Cleveland — Gareth McDowell thinks it's time for rotational molding to step up — to multilayer molding, new materials, more demanding high-tech parts, and closed-loop process control based on precise control of temperature inside the mold.
Rotomolding, simply put, is too inefficient, McDowell told attendees at the Society of Plastics Engineers' Rotational Molding Conference. “I think we need to get there, to take rotomolding to the next level,” he said in a keynote speech June 7 at the Cleveland conference.
McDowell said the rotomolding industry needs to launch a coordinated effort to boost technology, perhaps by naming a special committee.

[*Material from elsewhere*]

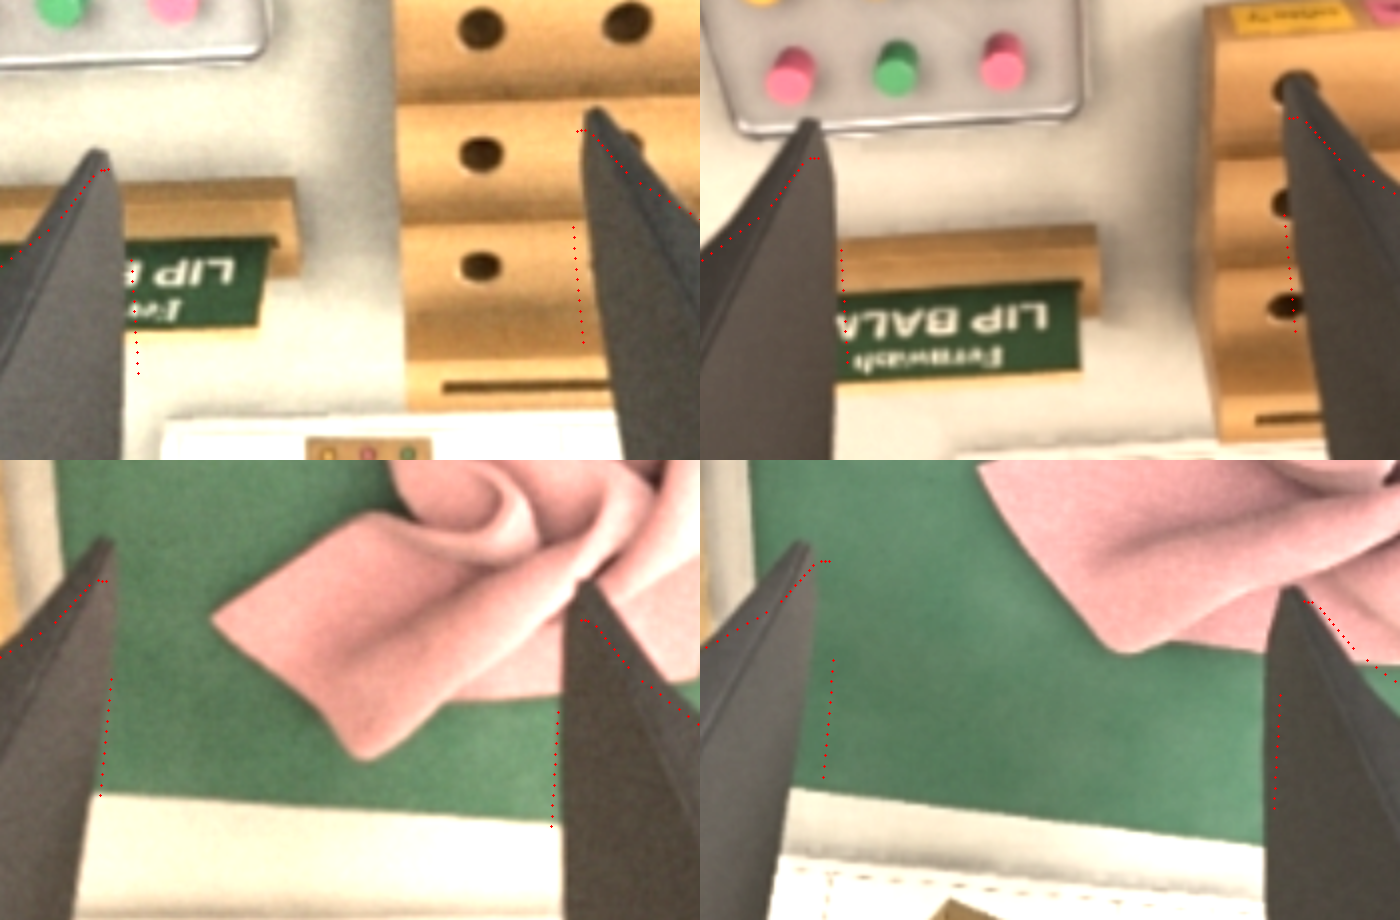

He asked: Why can't rotomolding turn out parts for cars? “I'm dreaming of more than tanks and kayaks,” McDowell said.
McDowell is a director of a British company, 493K Ltd., which developed technology for monitoring temperature and pressure in the rotomolding industry.
He identified some reasons that rotomolding is getting held back.
One is over-reliance on single-layer parts. Some molders are doing multilayer, with methods such as drop boxes, but McDowell said you don't know if the box actually opened or not until you open up the mold to remove the finished part. The drop box also adds cycle time and cost, and requires people with years of experience to operate it properly, he added.
The key, McDowell said, is being able to accurately measure temperature. His idea is technology to access the mold in the oven, unhindered by the high heat of rotomolding.
On the materials front, rotomolders have long lamented the industry's overreliance on polyethylene, which McDowell called a forgiving, “safe” material that has a wide processing window. He said he's not knocking PE, “but it hasn't actually been promoted as an engineering plastic.”
Why not a wider range of materials like polypropylene, nylon, polycarbonate, fluorocarbons, polyester and polystyrene? That brings up the need for improved process control inside of the mold. “If you're going to run anything beside polyethylene, please keep close temperature control,” he said.
Rotomolding also needs to have double-sided molds, to bring heat and cooling to both sides of the plastic part. More use of internal air cooling would help.
Vent pipes also are an issue. “We need to step it up and get to the point where we can open and close our vents during the cycle,” he said.
Another item on McDowell's wish list: Rotomolding machines with no arms in the oven, only the mold. Right now, the process heats and cools steel on the arms, an inefficient way to do it, he said.
“At the very least, insulate the arms,” he said.
McDowell also said current rotomolding machinery technology does not control the wall thickness closely enough. I would like to see encoders on all the arms, as well as software that allows you do dial in rotation speed, temperature and other parameters to the machine runs closed-loop and fully automatic.